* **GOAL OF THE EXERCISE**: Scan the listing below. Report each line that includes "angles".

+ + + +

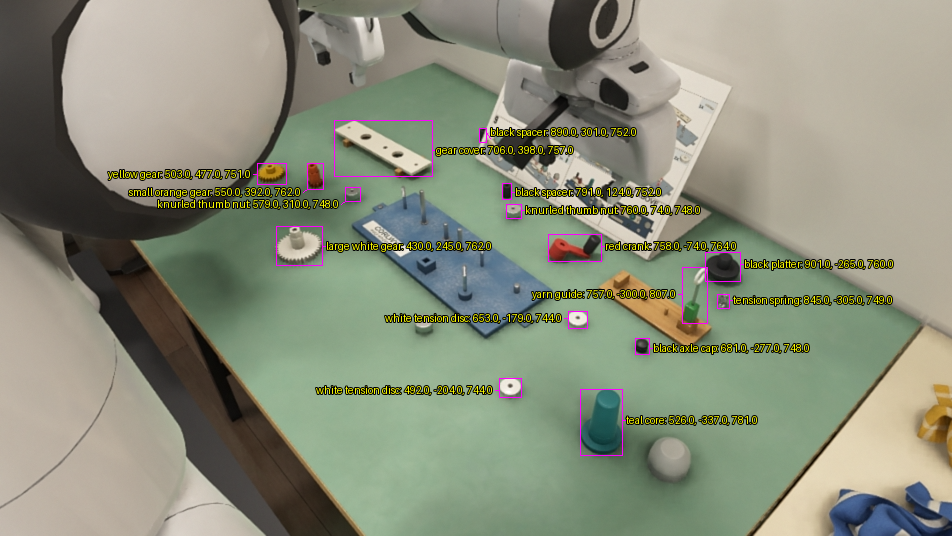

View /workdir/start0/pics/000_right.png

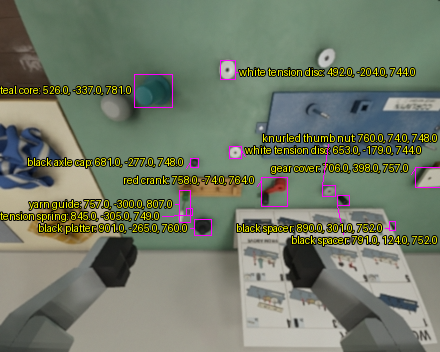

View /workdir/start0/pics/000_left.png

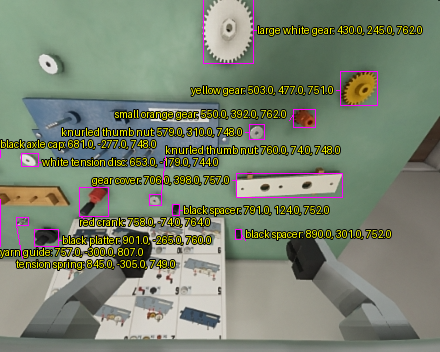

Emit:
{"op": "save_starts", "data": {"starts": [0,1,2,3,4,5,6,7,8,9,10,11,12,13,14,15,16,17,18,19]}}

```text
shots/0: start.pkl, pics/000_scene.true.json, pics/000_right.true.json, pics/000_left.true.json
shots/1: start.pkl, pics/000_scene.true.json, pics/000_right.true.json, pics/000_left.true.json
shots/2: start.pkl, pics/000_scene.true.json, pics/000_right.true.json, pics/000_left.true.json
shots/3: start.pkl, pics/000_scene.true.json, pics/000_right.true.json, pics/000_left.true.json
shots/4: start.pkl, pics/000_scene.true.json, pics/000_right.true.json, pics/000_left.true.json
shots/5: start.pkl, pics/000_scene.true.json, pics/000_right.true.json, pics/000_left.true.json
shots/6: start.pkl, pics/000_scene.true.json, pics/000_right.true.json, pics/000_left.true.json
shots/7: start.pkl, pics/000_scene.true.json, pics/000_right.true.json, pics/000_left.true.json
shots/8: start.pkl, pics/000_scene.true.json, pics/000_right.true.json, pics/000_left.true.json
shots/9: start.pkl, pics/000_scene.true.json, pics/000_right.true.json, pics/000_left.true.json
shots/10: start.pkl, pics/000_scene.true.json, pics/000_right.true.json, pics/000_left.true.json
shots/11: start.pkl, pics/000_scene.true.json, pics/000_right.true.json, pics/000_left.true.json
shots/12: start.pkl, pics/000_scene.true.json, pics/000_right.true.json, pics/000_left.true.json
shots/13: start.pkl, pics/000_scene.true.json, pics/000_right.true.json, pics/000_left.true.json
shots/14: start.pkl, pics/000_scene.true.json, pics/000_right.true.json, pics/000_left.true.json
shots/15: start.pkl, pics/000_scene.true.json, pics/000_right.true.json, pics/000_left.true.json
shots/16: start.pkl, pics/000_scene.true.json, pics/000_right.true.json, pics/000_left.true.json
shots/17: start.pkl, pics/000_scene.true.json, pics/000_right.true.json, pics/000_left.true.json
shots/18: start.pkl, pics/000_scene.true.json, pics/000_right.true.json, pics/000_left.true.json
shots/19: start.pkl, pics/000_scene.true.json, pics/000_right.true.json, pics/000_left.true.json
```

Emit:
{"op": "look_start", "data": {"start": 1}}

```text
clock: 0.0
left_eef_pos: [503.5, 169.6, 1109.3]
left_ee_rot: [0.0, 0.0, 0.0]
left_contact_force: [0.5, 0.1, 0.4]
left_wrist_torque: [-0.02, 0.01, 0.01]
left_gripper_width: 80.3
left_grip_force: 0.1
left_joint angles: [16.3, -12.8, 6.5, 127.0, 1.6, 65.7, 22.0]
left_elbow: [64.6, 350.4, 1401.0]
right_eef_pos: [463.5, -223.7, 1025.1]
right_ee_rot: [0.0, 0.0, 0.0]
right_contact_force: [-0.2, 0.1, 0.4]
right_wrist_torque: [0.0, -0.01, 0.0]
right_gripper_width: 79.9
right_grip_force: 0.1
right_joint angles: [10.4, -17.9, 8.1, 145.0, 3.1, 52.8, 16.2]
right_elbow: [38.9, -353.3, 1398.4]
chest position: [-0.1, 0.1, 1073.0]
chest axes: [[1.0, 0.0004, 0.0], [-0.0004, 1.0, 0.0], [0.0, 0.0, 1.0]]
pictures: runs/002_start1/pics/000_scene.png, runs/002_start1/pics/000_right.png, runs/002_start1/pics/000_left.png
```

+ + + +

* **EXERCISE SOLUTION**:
left_joint angles: [16.3, -12.8, 6.5, 127.0, 1.6, 65.7, 22.0]
right_joint angles: [10.4, -17.9, 8.1, 145.0, 3.1, 52.8, 16.2]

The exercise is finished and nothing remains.